Голота напрягся так, что даже в темноте было видно, как побледнели его скулы. Неведомо, чего было больше в переполнявших его чувствах – страха, удивления, восхищения или тревоги. В сердце плеснули сразу и патокой и ядом. Он беззвучно шевелил губами и тряс головой, подтверждая свое согласие внимать прекрасной, волшебной, но такой суровой и решительной женщине, заранее соглашаясь на все, что она вздумает от него потребовать.
– Твой номер – сорок три! – почти закричала Веста и вдруг перешла на шепот: – Это номер несчастий. И… смерти, которая все время дышит тебе в затылок.
Голота похолодел. Он чувствовал, что еще секунда, и он потеряет сознание от волнения, ужаса и невозможности собраться с мыслями.
– Ты напуган, – словно отгадав его состояние, продолжала вещунья с экрана. – Но это пройдет. Ты должен победить смерть. Твой номер – сорок три… Постарайся справиться с этим. И мы еще встретимся…
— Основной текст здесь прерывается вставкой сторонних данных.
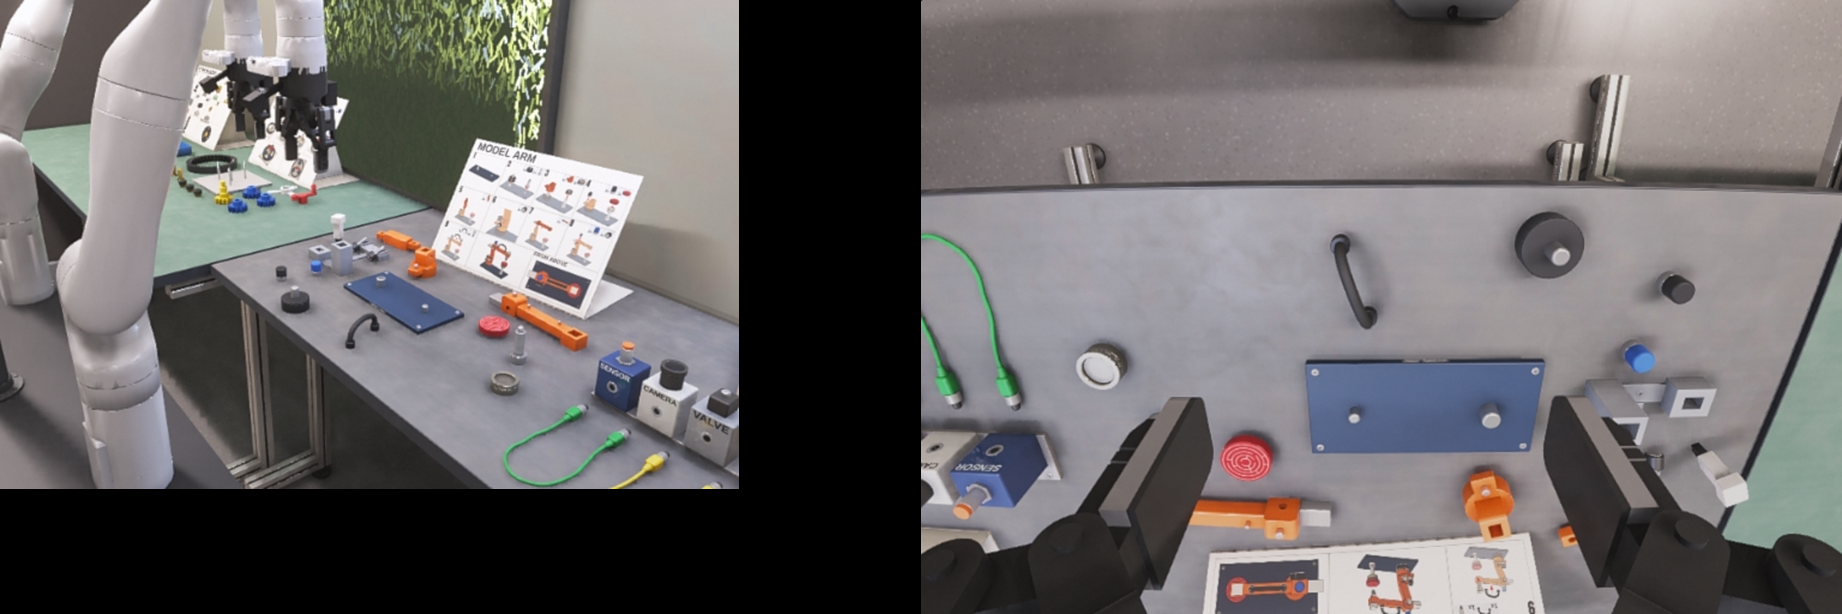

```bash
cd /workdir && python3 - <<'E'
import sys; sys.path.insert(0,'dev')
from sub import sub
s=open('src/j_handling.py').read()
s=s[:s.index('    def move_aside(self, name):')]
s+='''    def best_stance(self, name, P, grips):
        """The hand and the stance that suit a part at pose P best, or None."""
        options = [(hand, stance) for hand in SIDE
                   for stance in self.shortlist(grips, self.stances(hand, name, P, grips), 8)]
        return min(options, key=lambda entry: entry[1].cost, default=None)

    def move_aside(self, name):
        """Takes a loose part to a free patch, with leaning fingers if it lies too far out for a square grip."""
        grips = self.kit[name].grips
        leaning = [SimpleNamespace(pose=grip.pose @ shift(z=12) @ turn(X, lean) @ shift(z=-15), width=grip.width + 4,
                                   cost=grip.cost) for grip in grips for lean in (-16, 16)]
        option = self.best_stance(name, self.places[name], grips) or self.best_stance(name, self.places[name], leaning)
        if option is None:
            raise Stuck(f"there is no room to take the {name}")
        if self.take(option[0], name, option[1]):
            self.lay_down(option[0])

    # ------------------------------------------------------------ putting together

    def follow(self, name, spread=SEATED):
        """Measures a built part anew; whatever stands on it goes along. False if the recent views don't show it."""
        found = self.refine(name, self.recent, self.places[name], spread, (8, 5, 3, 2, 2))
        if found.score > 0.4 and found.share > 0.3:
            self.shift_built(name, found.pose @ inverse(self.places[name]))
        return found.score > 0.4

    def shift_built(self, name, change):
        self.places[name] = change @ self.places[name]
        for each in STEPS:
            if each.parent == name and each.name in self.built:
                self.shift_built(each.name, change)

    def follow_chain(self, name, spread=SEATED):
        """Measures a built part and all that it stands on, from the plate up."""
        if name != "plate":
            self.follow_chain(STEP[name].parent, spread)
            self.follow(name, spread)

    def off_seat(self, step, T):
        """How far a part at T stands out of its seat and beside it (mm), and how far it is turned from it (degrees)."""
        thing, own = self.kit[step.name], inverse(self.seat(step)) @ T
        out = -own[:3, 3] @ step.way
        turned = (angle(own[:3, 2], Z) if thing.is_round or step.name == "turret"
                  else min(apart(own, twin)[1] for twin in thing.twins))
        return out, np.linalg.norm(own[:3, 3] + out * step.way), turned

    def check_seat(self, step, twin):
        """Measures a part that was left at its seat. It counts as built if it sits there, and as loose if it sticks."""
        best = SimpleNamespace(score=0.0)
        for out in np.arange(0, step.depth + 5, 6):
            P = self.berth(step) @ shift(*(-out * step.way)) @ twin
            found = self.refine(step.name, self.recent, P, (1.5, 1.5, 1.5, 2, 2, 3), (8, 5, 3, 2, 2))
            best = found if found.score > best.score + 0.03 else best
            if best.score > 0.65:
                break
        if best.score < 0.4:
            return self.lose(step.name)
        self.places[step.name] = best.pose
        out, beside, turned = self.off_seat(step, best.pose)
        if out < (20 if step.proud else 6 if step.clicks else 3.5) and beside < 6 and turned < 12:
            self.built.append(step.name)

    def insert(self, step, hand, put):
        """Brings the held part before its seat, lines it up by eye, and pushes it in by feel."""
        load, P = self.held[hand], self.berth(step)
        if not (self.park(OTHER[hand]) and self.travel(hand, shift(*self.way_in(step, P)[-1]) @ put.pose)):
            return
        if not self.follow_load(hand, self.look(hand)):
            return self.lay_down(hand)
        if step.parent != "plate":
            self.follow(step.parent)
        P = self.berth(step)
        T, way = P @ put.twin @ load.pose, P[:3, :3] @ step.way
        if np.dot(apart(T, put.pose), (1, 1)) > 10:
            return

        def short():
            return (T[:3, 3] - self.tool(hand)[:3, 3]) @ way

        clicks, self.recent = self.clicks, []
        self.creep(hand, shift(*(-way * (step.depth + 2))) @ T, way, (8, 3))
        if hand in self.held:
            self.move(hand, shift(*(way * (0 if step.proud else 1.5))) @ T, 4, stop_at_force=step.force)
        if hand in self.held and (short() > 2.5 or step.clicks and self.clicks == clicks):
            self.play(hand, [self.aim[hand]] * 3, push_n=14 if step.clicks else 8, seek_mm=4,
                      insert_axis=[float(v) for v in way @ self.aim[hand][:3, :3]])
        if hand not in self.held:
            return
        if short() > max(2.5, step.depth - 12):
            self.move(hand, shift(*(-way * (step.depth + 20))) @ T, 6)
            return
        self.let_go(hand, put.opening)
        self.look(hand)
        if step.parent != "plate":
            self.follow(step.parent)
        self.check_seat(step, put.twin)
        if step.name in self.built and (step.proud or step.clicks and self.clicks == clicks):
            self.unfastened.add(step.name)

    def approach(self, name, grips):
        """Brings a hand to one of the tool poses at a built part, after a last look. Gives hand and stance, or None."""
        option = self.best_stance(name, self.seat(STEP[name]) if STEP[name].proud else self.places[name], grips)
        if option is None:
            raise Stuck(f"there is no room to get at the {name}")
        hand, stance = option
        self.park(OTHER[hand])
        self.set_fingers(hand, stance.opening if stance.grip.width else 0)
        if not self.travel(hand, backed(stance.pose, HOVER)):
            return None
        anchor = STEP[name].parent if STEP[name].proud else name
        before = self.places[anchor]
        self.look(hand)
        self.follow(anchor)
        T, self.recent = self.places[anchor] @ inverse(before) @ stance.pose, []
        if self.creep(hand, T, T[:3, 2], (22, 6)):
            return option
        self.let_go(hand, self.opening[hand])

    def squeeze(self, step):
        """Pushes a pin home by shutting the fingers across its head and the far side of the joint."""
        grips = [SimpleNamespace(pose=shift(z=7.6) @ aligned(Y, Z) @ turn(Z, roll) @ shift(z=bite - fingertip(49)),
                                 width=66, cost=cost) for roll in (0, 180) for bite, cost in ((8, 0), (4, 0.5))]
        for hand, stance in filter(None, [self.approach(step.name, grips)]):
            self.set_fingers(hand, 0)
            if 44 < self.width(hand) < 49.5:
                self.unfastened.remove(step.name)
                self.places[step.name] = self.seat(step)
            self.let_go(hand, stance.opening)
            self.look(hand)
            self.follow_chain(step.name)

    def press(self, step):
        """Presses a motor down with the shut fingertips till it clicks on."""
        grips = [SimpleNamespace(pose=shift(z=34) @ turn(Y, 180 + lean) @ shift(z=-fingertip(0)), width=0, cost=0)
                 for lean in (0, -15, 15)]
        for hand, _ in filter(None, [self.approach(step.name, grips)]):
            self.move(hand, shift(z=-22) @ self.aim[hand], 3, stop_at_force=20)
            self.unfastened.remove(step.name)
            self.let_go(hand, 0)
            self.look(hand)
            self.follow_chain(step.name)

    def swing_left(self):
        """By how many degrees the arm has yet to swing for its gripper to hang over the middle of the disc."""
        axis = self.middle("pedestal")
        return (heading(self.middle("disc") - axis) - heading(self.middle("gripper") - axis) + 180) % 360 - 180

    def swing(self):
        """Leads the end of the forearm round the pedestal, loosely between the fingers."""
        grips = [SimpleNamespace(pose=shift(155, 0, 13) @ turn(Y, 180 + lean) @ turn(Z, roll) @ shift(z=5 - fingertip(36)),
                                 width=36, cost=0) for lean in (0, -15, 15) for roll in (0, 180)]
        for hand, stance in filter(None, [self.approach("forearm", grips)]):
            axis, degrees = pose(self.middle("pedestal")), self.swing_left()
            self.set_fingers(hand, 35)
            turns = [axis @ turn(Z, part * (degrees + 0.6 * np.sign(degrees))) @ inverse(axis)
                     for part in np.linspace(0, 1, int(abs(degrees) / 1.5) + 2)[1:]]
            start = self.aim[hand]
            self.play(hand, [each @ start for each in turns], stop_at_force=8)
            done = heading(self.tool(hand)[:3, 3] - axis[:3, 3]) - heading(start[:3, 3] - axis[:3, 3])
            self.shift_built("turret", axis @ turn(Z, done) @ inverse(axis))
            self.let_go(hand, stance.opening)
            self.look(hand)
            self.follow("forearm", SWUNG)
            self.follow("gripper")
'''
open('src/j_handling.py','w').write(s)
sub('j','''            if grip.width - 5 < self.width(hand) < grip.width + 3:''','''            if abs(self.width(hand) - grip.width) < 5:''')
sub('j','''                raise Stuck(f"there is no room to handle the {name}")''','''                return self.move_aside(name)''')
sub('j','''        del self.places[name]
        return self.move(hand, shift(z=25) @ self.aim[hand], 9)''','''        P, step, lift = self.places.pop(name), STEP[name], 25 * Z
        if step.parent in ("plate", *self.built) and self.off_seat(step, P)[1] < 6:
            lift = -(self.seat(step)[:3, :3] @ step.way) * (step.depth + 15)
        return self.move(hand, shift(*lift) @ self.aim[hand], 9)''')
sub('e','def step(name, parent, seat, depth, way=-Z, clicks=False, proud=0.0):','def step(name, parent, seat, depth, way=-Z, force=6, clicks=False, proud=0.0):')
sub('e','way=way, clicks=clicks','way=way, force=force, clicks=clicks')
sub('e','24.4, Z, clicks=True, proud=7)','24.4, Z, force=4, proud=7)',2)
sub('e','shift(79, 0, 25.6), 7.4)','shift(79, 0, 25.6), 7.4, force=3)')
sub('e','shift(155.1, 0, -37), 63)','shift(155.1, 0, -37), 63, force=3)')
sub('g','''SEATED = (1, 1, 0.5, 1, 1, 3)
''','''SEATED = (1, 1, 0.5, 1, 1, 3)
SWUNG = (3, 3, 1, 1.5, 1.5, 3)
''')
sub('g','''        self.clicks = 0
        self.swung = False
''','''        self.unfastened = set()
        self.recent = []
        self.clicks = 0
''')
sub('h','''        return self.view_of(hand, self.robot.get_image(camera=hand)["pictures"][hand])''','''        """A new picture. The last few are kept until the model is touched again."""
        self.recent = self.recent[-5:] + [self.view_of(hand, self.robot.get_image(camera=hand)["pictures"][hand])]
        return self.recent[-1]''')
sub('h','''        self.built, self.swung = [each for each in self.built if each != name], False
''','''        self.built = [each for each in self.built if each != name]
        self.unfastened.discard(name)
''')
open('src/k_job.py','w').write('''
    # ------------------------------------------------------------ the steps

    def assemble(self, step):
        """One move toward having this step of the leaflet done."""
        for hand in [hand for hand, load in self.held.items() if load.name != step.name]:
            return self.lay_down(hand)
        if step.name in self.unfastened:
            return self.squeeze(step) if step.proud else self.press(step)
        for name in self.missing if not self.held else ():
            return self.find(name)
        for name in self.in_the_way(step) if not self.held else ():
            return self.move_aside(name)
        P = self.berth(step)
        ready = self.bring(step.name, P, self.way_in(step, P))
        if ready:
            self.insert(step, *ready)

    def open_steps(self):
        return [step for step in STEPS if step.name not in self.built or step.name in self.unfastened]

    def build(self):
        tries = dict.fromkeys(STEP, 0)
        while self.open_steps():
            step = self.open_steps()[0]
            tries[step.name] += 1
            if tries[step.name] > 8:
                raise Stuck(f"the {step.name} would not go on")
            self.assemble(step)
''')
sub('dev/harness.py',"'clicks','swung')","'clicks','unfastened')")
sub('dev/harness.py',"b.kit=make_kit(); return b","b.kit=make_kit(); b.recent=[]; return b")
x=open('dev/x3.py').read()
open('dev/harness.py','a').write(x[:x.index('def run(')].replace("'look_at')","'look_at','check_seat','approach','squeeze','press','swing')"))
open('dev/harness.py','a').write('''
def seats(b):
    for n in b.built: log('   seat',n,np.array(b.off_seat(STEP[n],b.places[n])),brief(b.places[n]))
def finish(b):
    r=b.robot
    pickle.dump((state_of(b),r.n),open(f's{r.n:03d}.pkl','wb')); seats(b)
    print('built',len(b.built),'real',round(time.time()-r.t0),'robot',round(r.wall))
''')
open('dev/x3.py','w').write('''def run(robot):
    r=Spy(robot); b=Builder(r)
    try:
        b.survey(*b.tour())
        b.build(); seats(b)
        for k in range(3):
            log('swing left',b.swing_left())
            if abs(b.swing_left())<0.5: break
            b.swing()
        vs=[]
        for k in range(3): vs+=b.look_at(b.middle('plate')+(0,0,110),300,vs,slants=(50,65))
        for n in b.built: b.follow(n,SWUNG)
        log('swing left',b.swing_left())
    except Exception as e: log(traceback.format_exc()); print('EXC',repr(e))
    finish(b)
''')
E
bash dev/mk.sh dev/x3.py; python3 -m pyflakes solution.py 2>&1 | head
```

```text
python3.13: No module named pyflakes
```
Веста замолчала, пронзила Голоту долгим, печальным взглядом и исчезла. Ее место заняли какие-то люди. Они кричали, размахивали руками и угрожали. Играла тревожная музыка, возникали и исчезали лица. Голоса, перебивая друг друга, изрыгали проклятья, ворчали, шептали, звенели и хрипели. Но ни один из них уже не принадлежал красивой, удивительной, притягательной и загадочной Весте. Круговорот событий, пестревший на экране, теперь не мог затянуть Голоту глубже, чем затянула его волшебная сила необыкновенной женщины с темными, прекрасными глазами.